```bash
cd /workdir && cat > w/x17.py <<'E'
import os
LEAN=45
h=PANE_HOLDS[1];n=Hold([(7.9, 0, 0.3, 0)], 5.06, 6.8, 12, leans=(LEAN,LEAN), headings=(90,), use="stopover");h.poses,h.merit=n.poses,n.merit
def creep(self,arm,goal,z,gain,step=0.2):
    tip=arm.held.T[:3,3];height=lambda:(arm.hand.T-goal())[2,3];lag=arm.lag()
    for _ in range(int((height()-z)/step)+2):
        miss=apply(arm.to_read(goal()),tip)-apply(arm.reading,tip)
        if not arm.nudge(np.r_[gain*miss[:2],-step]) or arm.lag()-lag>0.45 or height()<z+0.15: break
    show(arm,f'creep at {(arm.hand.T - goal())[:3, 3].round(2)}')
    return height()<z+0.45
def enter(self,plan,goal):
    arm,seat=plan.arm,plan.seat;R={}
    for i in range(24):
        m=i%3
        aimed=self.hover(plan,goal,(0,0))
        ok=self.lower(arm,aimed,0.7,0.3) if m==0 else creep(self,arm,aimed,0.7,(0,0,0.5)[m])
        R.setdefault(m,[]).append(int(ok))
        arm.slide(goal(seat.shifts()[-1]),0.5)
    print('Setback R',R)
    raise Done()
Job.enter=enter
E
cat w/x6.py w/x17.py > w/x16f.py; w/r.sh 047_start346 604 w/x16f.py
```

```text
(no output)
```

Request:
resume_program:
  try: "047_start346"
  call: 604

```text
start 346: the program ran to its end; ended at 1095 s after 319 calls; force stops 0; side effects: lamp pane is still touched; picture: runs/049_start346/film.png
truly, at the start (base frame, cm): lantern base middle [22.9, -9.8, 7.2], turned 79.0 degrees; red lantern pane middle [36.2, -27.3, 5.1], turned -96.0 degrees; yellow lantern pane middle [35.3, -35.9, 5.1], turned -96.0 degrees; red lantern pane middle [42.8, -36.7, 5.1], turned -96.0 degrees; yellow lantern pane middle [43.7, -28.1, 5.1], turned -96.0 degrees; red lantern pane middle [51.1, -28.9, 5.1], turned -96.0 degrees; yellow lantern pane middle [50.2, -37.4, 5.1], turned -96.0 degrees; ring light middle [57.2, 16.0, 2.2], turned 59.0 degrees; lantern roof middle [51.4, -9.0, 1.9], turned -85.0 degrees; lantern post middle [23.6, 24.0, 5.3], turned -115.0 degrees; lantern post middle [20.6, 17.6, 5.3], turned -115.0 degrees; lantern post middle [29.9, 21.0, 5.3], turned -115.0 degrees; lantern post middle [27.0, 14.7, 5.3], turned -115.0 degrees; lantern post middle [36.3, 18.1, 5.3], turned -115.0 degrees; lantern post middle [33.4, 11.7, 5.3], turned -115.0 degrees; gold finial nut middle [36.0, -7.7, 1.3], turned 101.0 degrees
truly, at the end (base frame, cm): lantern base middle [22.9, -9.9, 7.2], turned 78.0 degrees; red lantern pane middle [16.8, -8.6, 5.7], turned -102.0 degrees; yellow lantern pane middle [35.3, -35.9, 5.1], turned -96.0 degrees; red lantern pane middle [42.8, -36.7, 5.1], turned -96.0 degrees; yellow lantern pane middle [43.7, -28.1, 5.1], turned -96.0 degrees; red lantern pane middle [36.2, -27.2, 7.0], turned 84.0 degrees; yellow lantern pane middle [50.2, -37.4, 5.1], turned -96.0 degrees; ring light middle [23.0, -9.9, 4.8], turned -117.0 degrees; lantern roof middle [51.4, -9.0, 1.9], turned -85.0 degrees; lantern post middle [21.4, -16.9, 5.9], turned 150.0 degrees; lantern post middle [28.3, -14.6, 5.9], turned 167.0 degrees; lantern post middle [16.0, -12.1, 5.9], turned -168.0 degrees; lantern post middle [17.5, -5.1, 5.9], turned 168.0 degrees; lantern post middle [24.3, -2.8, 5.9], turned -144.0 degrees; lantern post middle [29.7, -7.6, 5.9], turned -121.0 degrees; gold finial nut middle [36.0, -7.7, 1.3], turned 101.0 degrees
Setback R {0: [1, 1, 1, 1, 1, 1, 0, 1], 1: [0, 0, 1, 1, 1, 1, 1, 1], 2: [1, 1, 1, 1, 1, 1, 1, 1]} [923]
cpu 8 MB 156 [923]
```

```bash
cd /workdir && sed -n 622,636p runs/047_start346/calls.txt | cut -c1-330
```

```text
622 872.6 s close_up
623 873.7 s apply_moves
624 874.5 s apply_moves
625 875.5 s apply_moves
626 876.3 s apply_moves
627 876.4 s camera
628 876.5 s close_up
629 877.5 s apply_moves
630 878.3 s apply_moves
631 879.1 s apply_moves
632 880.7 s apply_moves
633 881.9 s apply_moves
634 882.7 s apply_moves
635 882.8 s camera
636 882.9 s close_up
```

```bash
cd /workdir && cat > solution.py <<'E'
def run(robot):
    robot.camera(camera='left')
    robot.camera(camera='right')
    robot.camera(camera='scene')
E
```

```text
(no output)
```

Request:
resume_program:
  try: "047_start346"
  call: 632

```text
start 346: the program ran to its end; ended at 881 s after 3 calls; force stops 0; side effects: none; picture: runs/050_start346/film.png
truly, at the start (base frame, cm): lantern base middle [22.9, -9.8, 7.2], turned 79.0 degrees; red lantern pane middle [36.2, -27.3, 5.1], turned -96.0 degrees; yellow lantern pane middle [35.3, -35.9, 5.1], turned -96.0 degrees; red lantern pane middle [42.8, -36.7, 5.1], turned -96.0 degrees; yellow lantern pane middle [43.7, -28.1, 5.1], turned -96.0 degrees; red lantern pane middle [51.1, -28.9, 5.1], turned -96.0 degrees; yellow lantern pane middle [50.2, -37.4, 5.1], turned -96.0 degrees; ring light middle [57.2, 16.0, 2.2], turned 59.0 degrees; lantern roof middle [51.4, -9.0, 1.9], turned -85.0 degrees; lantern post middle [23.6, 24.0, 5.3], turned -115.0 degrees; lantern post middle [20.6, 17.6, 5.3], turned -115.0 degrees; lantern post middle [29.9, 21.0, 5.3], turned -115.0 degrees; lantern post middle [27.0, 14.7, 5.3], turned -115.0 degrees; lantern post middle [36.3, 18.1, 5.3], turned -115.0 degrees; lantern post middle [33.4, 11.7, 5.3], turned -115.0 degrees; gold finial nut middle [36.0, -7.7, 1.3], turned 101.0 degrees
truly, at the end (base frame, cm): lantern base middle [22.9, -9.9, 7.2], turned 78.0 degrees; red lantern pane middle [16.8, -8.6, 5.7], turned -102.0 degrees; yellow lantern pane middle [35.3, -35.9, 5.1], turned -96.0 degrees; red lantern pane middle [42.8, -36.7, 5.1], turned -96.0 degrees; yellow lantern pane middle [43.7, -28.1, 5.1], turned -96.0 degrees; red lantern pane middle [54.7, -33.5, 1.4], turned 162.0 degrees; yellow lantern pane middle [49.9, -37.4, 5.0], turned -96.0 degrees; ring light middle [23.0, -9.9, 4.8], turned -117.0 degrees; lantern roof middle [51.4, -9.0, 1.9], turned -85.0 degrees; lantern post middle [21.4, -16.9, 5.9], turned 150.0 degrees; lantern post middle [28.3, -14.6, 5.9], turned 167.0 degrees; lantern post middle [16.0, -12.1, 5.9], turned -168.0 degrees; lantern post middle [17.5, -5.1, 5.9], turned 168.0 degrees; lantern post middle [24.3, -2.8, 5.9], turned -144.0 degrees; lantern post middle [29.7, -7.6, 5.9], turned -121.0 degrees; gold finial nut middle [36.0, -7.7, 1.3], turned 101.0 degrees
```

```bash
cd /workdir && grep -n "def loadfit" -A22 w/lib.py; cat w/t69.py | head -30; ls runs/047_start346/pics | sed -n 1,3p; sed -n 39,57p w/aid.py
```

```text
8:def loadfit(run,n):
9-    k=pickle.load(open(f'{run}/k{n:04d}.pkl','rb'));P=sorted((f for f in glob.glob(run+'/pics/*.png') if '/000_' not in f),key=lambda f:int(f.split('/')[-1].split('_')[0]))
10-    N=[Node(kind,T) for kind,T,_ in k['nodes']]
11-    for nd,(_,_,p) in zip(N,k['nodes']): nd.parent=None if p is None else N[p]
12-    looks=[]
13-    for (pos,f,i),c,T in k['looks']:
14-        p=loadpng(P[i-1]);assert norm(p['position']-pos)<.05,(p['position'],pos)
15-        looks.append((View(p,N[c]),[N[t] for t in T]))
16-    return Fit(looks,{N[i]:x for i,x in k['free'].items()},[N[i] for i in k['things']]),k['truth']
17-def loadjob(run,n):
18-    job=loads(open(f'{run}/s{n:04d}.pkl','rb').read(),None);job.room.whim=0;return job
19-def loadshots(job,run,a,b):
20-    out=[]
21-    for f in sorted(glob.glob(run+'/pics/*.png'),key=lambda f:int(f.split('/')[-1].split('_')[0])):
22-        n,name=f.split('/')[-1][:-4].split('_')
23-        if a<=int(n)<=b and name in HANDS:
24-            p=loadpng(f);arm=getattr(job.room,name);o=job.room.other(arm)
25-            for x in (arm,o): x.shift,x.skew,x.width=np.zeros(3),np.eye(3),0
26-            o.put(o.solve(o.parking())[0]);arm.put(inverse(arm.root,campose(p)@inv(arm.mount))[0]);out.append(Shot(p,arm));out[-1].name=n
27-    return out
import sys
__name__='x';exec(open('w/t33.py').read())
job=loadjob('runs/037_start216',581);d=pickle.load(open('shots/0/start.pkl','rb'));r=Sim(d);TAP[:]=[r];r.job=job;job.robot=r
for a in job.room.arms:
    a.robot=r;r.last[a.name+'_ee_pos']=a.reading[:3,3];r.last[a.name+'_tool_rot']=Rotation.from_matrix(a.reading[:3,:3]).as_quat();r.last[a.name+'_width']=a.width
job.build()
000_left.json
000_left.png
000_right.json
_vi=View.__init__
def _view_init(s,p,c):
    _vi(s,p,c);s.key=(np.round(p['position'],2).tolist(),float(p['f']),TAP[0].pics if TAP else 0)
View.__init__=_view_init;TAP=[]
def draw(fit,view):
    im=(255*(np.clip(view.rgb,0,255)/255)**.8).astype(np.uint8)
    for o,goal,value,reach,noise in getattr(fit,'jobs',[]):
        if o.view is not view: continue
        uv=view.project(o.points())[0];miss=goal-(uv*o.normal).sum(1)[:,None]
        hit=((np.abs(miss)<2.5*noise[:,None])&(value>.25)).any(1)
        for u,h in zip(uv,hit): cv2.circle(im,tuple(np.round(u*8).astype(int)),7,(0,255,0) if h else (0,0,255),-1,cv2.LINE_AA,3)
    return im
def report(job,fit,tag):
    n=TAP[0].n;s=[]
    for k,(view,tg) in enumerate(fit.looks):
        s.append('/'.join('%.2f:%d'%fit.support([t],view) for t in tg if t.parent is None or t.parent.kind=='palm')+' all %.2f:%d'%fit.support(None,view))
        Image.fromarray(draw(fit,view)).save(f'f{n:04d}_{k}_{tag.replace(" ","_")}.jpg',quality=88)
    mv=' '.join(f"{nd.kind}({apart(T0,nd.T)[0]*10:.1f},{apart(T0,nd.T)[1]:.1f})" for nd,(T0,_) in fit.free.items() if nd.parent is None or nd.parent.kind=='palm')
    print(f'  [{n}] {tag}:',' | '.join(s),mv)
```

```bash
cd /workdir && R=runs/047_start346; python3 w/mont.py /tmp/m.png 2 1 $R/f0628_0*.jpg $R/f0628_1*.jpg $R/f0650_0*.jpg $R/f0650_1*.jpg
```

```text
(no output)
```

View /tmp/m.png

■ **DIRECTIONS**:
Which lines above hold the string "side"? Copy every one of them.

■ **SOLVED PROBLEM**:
start 346: the program ran to its end; ended at 1095 s after 319 calls; force stops 0; side effects: lamp pane is still touched; picture: runs/049_start346/film.png
start 346: the program ran to its end; ended at 881 s after 3 calls; force stops 0; side effects: none; picture: runs/050_start346/film.png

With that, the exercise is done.